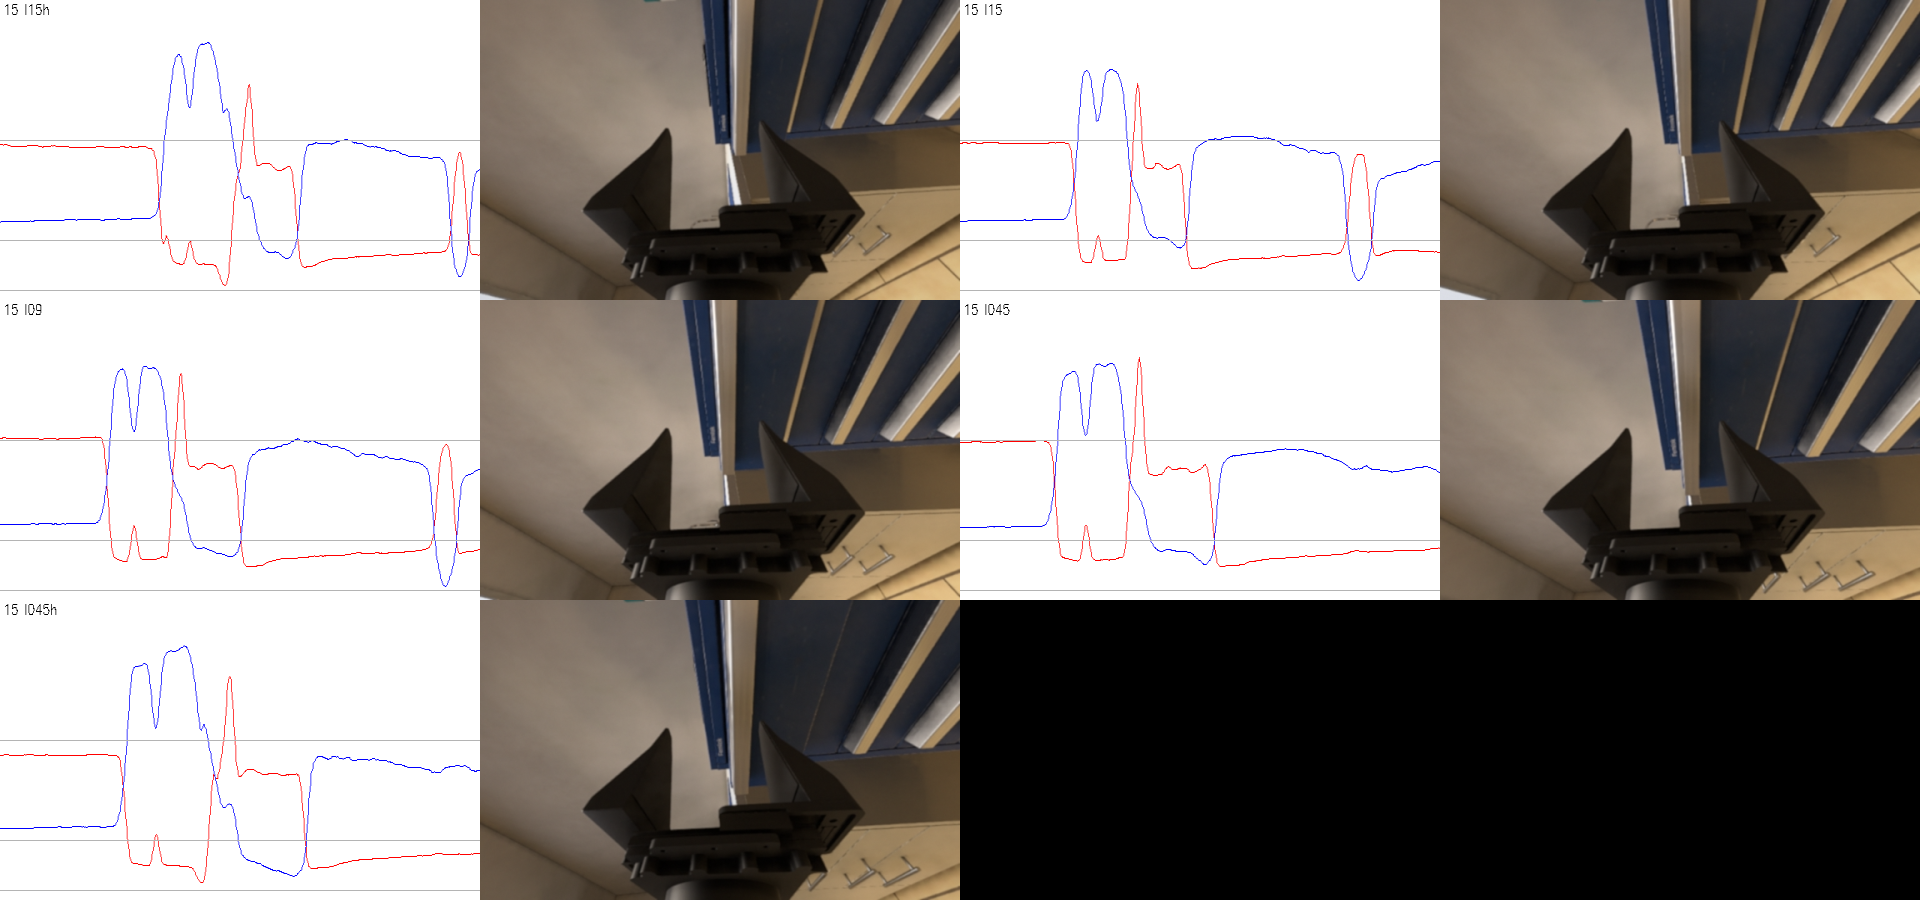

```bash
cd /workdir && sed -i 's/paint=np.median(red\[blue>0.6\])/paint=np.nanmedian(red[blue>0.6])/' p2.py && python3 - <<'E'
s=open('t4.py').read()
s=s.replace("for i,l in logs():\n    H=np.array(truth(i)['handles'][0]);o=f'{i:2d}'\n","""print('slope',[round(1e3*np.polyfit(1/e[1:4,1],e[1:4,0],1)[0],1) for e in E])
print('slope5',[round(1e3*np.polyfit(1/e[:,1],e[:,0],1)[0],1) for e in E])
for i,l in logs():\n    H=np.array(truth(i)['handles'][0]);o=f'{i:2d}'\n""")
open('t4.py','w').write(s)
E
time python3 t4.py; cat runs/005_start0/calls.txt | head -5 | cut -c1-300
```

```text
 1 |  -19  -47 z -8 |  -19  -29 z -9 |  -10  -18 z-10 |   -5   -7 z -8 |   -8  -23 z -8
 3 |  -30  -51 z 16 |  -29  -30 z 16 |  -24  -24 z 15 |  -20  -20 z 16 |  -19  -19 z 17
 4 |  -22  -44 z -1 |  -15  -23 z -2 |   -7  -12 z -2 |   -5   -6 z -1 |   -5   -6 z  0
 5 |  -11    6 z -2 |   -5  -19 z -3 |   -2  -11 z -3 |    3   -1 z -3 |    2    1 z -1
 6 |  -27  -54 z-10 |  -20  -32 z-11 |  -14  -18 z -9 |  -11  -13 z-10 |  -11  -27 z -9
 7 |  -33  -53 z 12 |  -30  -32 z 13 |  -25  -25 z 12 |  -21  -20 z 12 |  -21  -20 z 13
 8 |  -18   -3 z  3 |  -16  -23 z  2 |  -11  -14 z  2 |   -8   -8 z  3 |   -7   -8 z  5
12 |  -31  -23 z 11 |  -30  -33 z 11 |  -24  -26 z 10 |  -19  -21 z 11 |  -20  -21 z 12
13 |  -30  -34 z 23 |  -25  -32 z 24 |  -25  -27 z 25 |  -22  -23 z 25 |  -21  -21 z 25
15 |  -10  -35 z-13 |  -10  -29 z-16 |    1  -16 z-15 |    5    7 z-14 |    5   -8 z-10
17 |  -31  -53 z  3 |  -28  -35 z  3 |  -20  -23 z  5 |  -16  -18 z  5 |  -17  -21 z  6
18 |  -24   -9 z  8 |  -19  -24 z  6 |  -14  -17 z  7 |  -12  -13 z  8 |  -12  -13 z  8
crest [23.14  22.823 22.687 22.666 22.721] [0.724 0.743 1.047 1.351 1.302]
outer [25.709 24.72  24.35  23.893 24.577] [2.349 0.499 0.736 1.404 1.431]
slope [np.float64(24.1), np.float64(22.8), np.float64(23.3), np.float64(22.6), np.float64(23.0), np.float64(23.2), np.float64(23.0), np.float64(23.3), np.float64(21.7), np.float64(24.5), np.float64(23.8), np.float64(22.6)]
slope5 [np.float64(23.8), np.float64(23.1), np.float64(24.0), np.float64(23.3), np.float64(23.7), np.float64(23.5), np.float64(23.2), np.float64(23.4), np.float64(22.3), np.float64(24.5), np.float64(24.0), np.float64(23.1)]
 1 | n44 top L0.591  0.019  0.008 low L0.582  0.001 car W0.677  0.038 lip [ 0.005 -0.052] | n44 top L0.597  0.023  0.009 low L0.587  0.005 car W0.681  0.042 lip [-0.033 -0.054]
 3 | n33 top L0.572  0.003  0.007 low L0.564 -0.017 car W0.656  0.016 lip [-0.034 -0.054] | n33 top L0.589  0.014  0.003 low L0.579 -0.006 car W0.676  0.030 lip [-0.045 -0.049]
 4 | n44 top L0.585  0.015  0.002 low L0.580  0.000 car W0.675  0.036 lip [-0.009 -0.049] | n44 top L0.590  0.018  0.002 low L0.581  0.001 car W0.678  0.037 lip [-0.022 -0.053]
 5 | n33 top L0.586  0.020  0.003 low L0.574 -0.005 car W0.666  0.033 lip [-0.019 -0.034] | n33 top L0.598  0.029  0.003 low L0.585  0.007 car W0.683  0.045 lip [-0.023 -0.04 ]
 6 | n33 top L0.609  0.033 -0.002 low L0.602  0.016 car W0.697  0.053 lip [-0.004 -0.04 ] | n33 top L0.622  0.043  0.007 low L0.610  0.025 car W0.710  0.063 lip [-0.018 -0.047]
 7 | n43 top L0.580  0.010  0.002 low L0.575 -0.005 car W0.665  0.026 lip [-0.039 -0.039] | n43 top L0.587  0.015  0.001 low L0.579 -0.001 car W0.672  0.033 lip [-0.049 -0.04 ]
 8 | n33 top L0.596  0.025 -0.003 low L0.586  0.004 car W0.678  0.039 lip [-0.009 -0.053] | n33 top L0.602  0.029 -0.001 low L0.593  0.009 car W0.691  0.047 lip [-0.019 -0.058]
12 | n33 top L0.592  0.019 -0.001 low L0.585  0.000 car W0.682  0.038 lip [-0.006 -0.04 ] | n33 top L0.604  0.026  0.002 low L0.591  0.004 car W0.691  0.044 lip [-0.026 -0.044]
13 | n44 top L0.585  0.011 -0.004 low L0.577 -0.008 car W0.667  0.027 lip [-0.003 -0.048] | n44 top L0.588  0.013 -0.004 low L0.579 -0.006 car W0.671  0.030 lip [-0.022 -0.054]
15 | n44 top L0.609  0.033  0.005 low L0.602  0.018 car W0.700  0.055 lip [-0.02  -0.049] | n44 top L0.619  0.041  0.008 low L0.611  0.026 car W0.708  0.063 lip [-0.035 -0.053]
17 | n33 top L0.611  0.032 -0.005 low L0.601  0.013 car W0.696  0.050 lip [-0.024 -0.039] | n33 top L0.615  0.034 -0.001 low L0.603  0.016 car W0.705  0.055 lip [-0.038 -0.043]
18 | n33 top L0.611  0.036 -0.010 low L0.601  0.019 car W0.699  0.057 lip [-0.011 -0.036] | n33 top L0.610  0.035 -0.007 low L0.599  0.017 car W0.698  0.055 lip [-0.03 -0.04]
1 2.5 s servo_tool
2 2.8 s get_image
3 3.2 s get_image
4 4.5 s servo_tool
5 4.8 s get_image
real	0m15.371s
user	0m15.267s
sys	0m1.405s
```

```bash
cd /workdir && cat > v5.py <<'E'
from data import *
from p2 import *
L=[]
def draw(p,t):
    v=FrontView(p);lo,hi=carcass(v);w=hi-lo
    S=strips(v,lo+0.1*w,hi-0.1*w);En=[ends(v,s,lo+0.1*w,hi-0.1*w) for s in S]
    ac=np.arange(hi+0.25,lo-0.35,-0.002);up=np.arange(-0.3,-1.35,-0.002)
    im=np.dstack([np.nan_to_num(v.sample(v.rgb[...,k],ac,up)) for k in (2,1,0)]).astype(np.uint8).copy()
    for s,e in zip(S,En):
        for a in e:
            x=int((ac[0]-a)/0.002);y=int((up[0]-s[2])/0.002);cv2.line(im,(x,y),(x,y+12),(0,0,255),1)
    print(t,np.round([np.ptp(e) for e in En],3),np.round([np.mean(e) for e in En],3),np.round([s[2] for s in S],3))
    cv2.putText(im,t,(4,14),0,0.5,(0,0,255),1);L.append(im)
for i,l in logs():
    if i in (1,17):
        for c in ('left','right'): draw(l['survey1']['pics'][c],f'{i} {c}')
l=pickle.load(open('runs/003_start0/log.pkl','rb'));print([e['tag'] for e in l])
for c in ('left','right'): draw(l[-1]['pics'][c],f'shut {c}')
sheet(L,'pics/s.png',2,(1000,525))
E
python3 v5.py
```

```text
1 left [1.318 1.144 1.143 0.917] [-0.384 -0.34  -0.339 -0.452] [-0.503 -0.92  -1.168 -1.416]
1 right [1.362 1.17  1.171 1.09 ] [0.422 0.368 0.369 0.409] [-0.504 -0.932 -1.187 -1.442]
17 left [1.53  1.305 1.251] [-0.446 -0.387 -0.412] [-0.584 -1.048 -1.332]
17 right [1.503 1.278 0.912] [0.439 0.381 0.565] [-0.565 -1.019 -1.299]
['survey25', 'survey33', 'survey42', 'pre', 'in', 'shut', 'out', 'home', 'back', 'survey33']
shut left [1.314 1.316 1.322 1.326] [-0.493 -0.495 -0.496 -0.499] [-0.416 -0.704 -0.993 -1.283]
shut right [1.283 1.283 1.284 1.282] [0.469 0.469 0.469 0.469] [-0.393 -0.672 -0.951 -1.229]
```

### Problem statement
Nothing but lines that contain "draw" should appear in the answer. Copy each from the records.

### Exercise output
def draw(p,t):
        for c in ('left','right'): draw(l['survey1']['pics'][c],f'{i} {c}')
for c in ('left','right'): draw(l[-1]['pics'][c],f'shut {c}')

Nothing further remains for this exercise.